An understanding of human behaviour makes it clear that such a state is not truly achievable and indeed when I am working with people who strive to be selfless, they are invariably consumed with guilt and stress when they keep giving in relationships but not getting back. They think the fault lies with them, that they are somehow less than others because they are unhappy with that imbalance.

We all need to feel safe and secure, to have love and acceptance, to grow and learn, to be free to become our best selves and to achieve and be valued. The purpose of behaviour is very much about getting these needs satisfied and we can measure our success in doing so by how deeply satisfied we are in our life.

It is only through our relationships and interactions with others that we are able to meet our needs. If relationships are healthy, they will not be one sided, they will be needs satisfying for each of the individuals concerned. Very few people will stay forever in a relationship where they are constantly giving to the other and getting nothing back. Those who persevere for too long will often experience deep unhappiness, stress, anger and even physical illness if their needs continue to be unmet.
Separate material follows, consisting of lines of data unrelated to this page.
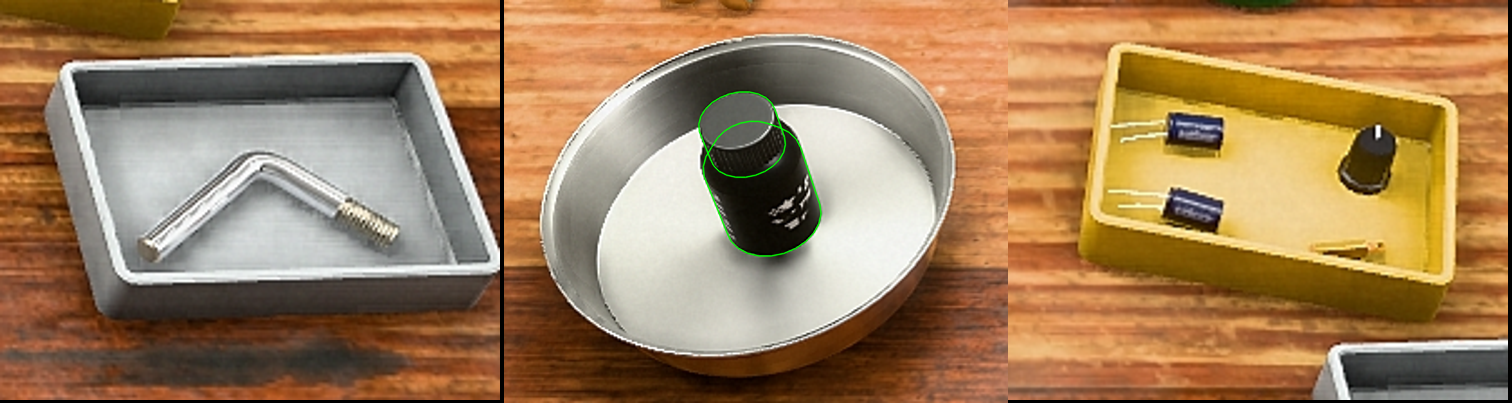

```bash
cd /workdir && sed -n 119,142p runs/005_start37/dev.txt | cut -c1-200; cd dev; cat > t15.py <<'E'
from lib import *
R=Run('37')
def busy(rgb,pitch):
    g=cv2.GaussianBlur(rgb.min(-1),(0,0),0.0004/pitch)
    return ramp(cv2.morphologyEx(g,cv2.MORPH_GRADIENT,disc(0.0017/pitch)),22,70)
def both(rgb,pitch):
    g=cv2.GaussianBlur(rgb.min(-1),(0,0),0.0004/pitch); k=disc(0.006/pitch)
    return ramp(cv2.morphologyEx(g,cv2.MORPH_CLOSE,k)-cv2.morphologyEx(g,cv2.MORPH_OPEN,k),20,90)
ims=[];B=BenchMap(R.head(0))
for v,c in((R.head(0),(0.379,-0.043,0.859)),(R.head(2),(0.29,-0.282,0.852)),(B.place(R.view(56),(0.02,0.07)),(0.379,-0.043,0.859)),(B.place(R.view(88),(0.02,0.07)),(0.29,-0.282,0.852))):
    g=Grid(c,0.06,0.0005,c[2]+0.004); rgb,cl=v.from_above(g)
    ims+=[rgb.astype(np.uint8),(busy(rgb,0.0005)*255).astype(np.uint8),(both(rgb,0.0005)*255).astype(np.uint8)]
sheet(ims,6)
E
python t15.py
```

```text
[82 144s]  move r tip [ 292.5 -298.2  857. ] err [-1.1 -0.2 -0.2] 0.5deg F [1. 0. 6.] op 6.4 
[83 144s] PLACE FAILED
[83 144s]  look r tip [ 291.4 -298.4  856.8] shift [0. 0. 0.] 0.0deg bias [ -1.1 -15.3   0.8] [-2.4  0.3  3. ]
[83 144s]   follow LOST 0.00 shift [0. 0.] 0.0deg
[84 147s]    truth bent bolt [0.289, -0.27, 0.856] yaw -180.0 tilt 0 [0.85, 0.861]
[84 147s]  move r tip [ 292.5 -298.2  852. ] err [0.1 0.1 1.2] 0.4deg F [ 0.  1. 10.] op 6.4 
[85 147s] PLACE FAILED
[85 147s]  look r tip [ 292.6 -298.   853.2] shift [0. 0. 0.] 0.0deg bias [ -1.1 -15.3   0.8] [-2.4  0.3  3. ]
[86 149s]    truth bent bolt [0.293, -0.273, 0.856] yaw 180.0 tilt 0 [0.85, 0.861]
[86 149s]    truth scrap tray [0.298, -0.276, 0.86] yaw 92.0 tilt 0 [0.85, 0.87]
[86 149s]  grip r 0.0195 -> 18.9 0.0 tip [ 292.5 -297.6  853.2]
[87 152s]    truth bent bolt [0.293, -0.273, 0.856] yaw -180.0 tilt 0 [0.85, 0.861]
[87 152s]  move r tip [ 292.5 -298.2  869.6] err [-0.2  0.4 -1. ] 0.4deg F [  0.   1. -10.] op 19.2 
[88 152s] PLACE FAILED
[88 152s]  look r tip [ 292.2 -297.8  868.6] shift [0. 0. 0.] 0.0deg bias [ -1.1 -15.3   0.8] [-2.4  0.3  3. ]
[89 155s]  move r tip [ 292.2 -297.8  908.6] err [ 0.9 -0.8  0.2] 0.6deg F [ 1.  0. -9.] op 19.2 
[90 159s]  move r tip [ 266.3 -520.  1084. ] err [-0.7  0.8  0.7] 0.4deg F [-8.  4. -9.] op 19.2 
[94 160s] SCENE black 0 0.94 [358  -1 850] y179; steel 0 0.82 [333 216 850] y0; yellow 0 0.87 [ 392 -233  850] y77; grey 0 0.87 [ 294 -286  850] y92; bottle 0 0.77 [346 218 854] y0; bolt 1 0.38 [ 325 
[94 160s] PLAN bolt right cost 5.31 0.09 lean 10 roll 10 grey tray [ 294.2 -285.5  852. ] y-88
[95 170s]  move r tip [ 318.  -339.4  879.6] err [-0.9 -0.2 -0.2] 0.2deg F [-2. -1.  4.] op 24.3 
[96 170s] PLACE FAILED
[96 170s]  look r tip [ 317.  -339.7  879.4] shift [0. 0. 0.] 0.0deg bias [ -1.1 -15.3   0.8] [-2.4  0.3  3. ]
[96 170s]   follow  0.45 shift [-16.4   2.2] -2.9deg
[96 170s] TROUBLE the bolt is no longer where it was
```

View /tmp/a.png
The transactional nature of healthy relationships doesn’t mean there is a strict accounting of who did what for whom- with the ledger needing to be balanced at the end of each month. There will be times, even extended times like periods of illness, when we will support the other even though they are not capable of giving much back. The relationship can remain healthy because of the deposits each put in prior to the difficult times and also the belief that needs will be met in the future. 

You can easily tell when you have healthy transactional relationships. You will be able to enjoy life- safe in the knowledge that those close to you have your back and will help you meet your needs when you most need them to.